It’s the end of the spring semester as we know it, and the NC School of the Arts feels fine. With graduation right around the corner, NCSA has a variety of events and attractions to keep area audiences satiated until classes and performances resume in the fall. (Of course, there’s the Magnolia Baroque Festival, sponsored by the Kenan Institute for the Arts next month, but that’s a special event.)

First up is the Guitar Class Recital, tonight at 7:30 p.m. in Watson Chamber Music Hall on the NCSA campus (1533 S. Main St.), which features the students of Gerald Klickstein in concert. This performance is free.

The Spring Dance Concert, one of the school’s most popular performances, opens Thursday night at the Stevens Center (405 W. 4th St.) and runs through Sunday. The program will include works from the classical ballet and contemporary dance repertoire, including “Duets,” as choreographed by Merce Cunningham, Mario Petipa’s Paquita, and “Rodeo,” as choreographed by the legendary Agnes de Mille. Tickets are $12 for adults, $10 for senior citizens and students.

Speaking of Agnes de Mille, the NCSA theater that bears her name will be the scene for the AJ Fletcher Opera Institute’s production of Kurt Weill’s Street Scene. This presentation also opens Thursday and runs through Sunday. Guest stage director Michael Shell has joined forces with James Allbritten (music director) and Angela Ward (musical preparation) for this American opera, with music by Kurt Weill and libretto by Elmer Rice, and featuring lyrics by Langston Hughes. Tickets are $12 adults, $10 for senior citizens and students.
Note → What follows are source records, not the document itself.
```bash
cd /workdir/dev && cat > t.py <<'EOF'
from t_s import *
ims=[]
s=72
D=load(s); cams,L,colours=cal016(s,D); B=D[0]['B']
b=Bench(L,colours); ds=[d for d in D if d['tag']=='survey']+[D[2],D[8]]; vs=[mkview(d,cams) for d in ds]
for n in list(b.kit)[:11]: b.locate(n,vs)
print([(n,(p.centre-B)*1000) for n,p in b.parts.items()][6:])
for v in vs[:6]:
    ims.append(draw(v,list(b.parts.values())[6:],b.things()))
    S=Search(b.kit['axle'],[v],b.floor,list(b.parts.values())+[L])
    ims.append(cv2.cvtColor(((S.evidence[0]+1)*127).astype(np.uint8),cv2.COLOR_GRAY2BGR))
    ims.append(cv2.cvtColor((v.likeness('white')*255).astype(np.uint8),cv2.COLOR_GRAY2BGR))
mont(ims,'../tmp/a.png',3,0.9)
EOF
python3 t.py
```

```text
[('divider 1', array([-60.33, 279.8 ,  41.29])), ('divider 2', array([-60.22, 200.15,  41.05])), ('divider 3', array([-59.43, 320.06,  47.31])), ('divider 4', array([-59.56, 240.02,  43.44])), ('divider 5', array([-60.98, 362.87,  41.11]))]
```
If jazz is your thing – and who can blame you? – May 13, will be the only performance of the emerging artist concert, Jazz Ensemble. Ron Rudkin will lead the big band through a selection of timeless classics in the Thrust Theatre at Performance Place on the NCSA campus. Admission is $12 for adults, $10 for senior citizens and students.

On May 18, the NCSA Wind Ensemble teams up with the Philidor Percussion Group for a special presentation of North Carolina composer Russell Peck’s The Glory and the Grandeur. Conductor Mark Norman will also lead the ensemble in Gustav Holst’s Hammersmith and H. Owen Reed’s La Fiesta Mexicana (sounds like a spicy treat!). This performance will take place in the Stevens Center, and tickets, as you might have guessed, are $12 for adults, $10 for senior citizens and students.

It’s back to the Stevens Center on May 23, for the NCSA Symphony Orchestra’s emerging artist concert. On the menu are Beethoven’s Coriolan Overture, NCSA alumnus Keith Gates’ “Sonatina for Saxophone and Orchestra,” and Gustav Mahler’s Symphony No. 1 featuring faculty artist Taimur Sullivan on saxophone. Yes, tickets are $12 adults, $10 senior citizens and students.

The Cantata Singers will perform on May 25 at Watson Chamber Music Hall on the NCSA campus. James Allbritten, fresh from Street Scene, will lead the NCSA Chorus in this presentation, which is free.

Then, of course, it’s movie time. The NCSA School of Filmmaking will present its “3rd Year Film Screenings” at 7 p.m. on May 29 in the Main Theatre, and again at 8 p.m. in Babcock Theatre – both theaters located within the ACE Exhibition Complex on campus. Not to be outdone, the “4th Year Film Screenings” will be presented on May 30 at 3 p.m., 6 p.m. and 9 p.m. in the Main Theatre, and at 8 p.m. in Babcock Theatre. Tickets: $12 adults, $10 senior citizens and students.

For more information, or to purchase tickets for any of these events, see ncarts.edu/performances or call 336.721.1945.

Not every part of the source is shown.